This article is about selling more inventory and improving inventory buying. I’m going to show you the core practices that the most profitable businesses follow to achieve the highest return on their inventory. We have built an acronym that defines these steps. It is called the 5 “SMART” Steps.
Learn to execute these 5 “SMART” Steps properly and you will significantly increase your profitability:
• Spot your best sellers.
• Maintain your winners.
• Auto identify and take action on DOGs.
• Reward high gross margin sales.
• Target market your customers in your database.
Step 1 - Spot Your Best Sellers
The chart below represents the blend of inventory SKUs (items) at an actual store. These numbers are typical for many retail furniture stores today. The blue shaded area represents best sellers or the winning items. The yellow shaded areas are the also-ran items or the lukewarm performing items. And the green shaded areas are unproductive inventory or the dogs. In this case, 800 items with a value of $370,000 at cost produced 80% of the gross margin dollars. This is the 80/20 principle in action. I guarantee that if we analyze your inventory, it will be similar to this. Most of your margin dollars will come from a minority of your items.
The chart also shows that 4,700 also-ran items had a value of $175,000 at cost and produced the remaining 20% of gross margin dollars. Also-rans are either best sellers that died out or dogs that finally sold.
On the bottom you can see that 2,000 items were dogs. They represented $180,000 in inventory invested that produced $0. The definition of a dog is an item that produces 0 or negative gross margin dollars.
This highlights the extreme importance of Step 1. Spot the best sellers. They are your gold. You need to know all of them, fast, and make sure that all managers and all employees know them as well. Without keeping tabs on these items you may never know the gold that you may have had. Here is how to spot these items:
• Each month, print a ranking of items underneath their respective categories and vendors ranked by gross margin volume produced for the prior 3 months. This keeps the analysis consistent and routine.
• Assign a 1, 2, or 3 ranking to the best selling items to represent the best of the best (#1), next of the best (#2), and rest of the best (#3). This establishes priority for you to follow (some systems can do this for you automatically).
• Post a top 100 item list in your lunch room.
• Have all managers educate the employees, especially salespeople, on where to find these items on the showroom floor and how to promote them to your customers. These items have the highest demand and produce the most profit. They are proven to be more “natural” to sell.

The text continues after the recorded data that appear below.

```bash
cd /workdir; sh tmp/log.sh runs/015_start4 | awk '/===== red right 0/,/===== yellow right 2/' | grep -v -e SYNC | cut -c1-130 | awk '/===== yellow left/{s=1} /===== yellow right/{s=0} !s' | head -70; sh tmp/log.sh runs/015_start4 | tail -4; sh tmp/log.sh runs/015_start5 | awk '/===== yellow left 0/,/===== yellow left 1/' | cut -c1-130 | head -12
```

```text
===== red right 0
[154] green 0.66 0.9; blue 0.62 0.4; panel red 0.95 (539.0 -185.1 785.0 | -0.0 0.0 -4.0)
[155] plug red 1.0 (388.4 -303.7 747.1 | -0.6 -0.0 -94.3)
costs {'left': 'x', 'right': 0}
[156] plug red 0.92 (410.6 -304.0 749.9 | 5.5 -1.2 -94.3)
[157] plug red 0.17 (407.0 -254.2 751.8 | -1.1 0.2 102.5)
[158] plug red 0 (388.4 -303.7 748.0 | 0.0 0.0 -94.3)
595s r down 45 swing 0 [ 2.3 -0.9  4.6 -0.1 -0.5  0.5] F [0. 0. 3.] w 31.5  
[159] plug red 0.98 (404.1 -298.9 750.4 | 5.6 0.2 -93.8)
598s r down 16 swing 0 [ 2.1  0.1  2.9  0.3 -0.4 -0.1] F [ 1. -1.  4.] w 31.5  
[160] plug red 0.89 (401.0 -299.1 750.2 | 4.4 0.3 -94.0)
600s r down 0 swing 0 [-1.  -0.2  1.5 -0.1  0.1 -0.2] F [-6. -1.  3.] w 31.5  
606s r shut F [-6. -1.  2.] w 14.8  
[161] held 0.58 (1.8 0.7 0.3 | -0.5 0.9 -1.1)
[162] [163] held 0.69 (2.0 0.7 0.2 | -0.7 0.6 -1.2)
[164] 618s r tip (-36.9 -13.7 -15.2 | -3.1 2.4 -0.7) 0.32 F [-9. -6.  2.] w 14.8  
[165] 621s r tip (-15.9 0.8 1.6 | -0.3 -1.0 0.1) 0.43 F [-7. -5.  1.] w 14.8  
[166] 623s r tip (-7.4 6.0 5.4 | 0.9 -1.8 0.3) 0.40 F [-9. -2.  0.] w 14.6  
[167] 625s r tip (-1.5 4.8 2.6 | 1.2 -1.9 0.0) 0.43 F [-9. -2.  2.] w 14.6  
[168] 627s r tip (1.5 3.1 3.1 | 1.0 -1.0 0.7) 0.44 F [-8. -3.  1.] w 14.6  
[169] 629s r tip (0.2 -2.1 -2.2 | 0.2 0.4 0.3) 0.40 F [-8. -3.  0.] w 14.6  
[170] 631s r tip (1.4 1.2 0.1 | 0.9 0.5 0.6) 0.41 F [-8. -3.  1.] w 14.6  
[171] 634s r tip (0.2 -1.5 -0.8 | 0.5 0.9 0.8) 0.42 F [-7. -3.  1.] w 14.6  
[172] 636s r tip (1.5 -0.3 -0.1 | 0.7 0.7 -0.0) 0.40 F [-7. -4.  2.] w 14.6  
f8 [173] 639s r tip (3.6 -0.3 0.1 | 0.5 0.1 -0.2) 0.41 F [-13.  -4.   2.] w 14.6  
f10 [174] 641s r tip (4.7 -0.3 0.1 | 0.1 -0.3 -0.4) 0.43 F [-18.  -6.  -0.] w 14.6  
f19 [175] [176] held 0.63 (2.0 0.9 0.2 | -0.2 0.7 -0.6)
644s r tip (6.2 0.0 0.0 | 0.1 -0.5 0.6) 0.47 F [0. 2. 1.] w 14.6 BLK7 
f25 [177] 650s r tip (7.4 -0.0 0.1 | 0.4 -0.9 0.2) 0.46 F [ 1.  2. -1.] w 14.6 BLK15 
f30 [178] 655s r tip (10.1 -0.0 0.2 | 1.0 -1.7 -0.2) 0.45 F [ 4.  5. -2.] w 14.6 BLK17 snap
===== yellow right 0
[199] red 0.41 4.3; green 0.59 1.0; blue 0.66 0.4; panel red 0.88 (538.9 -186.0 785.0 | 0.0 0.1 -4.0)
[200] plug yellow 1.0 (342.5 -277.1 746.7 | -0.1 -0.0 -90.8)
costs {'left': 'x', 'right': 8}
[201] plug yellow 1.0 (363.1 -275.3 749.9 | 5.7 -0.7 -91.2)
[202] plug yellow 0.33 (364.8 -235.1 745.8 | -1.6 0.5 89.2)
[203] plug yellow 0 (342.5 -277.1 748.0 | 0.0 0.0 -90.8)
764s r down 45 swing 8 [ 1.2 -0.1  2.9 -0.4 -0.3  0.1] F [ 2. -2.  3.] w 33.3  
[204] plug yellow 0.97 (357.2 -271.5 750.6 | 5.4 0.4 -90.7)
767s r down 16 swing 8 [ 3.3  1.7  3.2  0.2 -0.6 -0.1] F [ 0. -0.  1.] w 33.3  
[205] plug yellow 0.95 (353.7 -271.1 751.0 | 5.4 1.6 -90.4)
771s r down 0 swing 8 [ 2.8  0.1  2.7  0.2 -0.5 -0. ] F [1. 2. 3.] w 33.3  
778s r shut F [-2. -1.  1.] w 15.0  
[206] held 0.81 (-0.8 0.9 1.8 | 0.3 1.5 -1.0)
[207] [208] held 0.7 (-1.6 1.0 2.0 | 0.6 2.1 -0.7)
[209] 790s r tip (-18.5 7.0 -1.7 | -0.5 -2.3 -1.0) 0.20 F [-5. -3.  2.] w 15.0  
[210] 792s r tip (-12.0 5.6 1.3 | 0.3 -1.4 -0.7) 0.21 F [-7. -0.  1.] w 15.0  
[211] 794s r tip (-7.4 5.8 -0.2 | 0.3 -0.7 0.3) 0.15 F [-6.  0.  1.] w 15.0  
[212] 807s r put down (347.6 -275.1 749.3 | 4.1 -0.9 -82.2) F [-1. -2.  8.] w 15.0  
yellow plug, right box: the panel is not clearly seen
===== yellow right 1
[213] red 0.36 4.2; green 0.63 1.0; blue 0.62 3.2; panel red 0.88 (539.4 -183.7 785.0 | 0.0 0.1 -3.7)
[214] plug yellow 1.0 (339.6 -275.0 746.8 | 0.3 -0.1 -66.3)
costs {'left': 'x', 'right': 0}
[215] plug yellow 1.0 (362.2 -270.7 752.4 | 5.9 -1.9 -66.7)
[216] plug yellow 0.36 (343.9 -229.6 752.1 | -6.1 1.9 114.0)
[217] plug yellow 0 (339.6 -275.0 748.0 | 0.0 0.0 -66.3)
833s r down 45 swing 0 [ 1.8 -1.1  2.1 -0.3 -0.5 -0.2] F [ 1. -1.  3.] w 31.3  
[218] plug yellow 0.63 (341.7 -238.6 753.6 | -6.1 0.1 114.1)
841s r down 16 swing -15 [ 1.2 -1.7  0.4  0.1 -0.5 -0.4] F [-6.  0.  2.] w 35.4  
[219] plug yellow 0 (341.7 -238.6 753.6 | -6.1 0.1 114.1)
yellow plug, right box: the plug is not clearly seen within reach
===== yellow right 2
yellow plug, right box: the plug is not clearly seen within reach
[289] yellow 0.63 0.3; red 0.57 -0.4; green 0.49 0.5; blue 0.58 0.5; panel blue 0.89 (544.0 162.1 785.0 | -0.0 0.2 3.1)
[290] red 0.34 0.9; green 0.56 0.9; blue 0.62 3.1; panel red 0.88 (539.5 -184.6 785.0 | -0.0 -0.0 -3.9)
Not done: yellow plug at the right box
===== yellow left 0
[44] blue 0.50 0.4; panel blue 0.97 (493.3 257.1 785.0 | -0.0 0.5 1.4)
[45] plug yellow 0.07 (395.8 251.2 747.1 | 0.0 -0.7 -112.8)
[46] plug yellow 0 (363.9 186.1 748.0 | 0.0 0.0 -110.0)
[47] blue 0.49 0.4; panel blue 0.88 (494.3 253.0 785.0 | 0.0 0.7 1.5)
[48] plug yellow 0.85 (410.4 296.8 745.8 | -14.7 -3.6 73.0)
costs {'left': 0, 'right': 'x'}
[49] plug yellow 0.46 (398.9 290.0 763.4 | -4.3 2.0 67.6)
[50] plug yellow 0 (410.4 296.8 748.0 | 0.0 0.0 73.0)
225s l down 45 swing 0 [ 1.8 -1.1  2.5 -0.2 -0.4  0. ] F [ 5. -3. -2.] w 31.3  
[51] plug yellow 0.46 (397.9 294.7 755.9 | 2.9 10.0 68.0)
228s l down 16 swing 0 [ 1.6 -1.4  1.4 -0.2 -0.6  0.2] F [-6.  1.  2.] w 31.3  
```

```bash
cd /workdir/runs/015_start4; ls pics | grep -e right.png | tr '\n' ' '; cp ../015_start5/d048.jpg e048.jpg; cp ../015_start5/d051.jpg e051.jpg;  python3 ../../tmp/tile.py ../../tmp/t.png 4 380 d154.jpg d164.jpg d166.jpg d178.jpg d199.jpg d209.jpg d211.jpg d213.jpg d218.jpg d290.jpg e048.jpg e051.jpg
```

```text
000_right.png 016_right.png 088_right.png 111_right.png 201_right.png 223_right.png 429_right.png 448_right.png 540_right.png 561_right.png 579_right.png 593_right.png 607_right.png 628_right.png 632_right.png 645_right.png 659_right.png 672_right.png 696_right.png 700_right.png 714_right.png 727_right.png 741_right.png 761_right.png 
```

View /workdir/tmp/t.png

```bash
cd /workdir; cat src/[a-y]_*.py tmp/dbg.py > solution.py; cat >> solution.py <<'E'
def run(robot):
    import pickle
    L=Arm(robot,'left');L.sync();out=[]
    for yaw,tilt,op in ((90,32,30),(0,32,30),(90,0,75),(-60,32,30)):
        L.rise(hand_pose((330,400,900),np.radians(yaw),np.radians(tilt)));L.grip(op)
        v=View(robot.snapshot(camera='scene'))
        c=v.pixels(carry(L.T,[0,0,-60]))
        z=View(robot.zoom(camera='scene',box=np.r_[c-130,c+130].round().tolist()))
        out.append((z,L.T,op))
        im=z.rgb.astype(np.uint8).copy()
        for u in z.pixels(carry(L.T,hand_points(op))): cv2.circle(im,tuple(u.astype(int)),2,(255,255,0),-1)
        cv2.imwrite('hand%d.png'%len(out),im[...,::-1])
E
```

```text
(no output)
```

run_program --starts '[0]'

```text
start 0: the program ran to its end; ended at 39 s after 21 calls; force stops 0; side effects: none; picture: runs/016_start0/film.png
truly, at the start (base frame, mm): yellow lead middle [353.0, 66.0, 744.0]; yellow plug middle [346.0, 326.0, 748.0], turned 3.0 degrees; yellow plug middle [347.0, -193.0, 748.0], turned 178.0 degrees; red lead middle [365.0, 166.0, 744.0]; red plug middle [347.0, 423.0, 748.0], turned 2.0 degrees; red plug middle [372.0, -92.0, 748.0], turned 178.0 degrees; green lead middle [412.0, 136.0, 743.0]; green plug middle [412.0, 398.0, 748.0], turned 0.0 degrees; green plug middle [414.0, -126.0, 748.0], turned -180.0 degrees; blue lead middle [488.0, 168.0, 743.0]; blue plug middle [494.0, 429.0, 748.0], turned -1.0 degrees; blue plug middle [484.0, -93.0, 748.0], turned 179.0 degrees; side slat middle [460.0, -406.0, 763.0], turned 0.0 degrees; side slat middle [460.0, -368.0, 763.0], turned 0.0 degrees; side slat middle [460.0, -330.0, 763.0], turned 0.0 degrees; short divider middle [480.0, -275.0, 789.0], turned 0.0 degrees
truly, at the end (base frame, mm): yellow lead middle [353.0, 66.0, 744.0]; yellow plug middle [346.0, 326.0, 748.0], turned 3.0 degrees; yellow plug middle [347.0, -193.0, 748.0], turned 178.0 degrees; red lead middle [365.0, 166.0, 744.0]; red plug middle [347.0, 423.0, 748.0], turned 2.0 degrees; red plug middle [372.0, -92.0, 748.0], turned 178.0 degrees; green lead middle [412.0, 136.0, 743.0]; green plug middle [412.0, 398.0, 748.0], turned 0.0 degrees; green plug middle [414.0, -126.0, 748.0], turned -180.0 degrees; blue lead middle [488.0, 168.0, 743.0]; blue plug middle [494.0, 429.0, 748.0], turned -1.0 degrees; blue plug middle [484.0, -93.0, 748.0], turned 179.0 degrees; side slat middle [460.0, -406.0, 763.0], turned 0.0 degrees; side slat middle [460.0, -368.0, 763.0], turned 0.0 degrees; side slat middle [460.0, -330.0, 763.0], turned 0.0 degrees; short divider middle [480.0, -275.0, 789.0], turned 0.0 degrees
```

• If you are a custom order store where you sell in multi fabrics, identify your best sellers by the frame that produces highest margin dollars even though fabric can come in many combinations.
• Do it every month. Don’t stop.
Knowing and measuring is the first step to success. What is not measured cannot be improved. Do it with a system. No human can possibly keep track of the constantly changing dynamics of thousands of items. Those managers that continually focus on what works tend to produce greater results for the business. Those that operate using the seat-of-their pants mentality or who rely on a “recent memory system”, leave A LOT of dollars on the table.
Step 2: Maintain Your Winners!
It is tough to sell something if your customer can’t see it, right? That’s obvious. And if you agree with SMART Step 1 that best sellers produce the lion’s share of the profits and that knowing them is critical, then why do operations run out of these items?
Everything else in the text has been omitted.